Ryuhi then spends the next several years training at Shorinji. One day, he receives an invitation from the Tusk Clan to participate in a worldwide MMA tournament. When Gengai, his teacher, tells him that the Tusk were responsible for Juan's death, Ryuhi sets out, determined to recover the scrolls.

Each leg of the adventure is comprised of two parts. The first, "The Journey," is a platformer-style stage in which Ryuhi has to make his way to the site of a tournament event. In these areas, he'll have to fight through waves of thugs until Tusk operatives appear. Once he has defeated five Tusks and collected their "labels," the door to the next fighting venue will open.

Upon arriving at the venue, Ryuhi competes in a series of 1v1 "Mind's Eye" fights that mirror the hybrid real-time/turn-based format used in Shanghai Kid.

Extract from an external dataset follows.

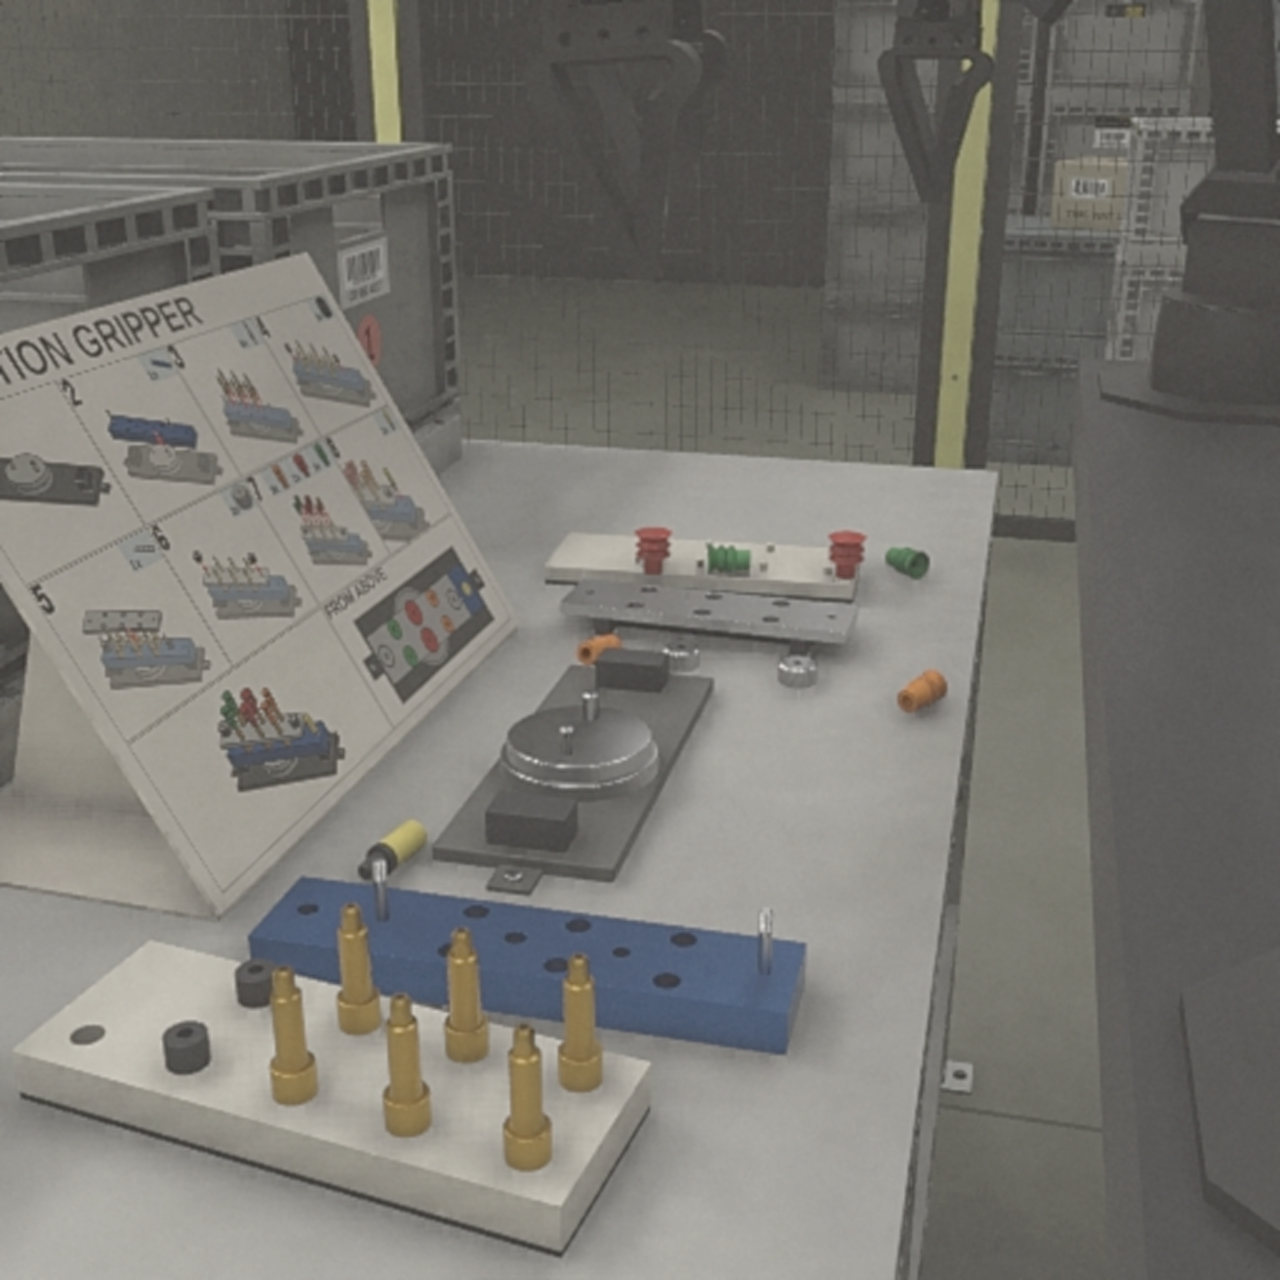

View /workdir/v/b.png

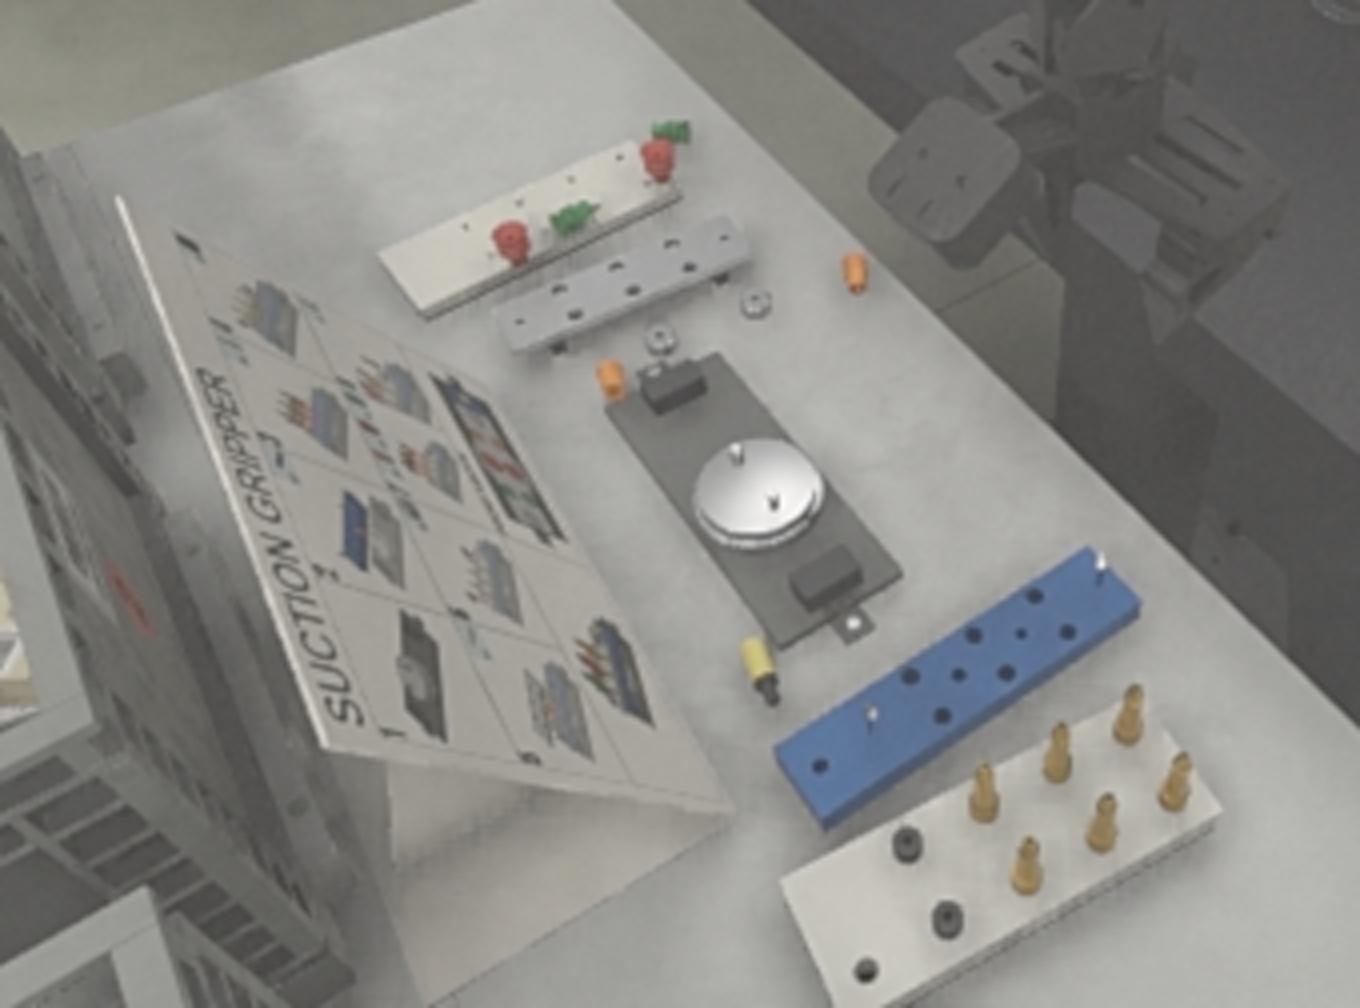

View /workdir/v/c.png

After winning these fights, Ryuhi continues on to the next leg of the journey, and the cycle repeats from there.

Flying Dragon feels like a greatly expanded remake of Shanghai Kid. The tournament sections play out much the same as they did in the first game, and the platforming segments and story interludes add the substance needed to bring the experience in line with what was expected from a mid-gen Famicom release. It wasn't quite the role-playing game that Culture Brain marketed it as, but it did have a lot of depth and variety for a 1987 release, and though it had clearly aged by the time it arrived in North America, it was still fresh and engaging enough to find a niche audience in 1989.

It's an odd duck, to be sure. Culture Brain's "everything but the kitchen sink" approach to design began here, and like most of their games, Flying Dragon wasn't perfect. The graphics were rough and the platforming controls were incredibly awkward, but overall, it was an exotic, fun game unlike anything else on the market, and that gave it a lot of lasting appeal.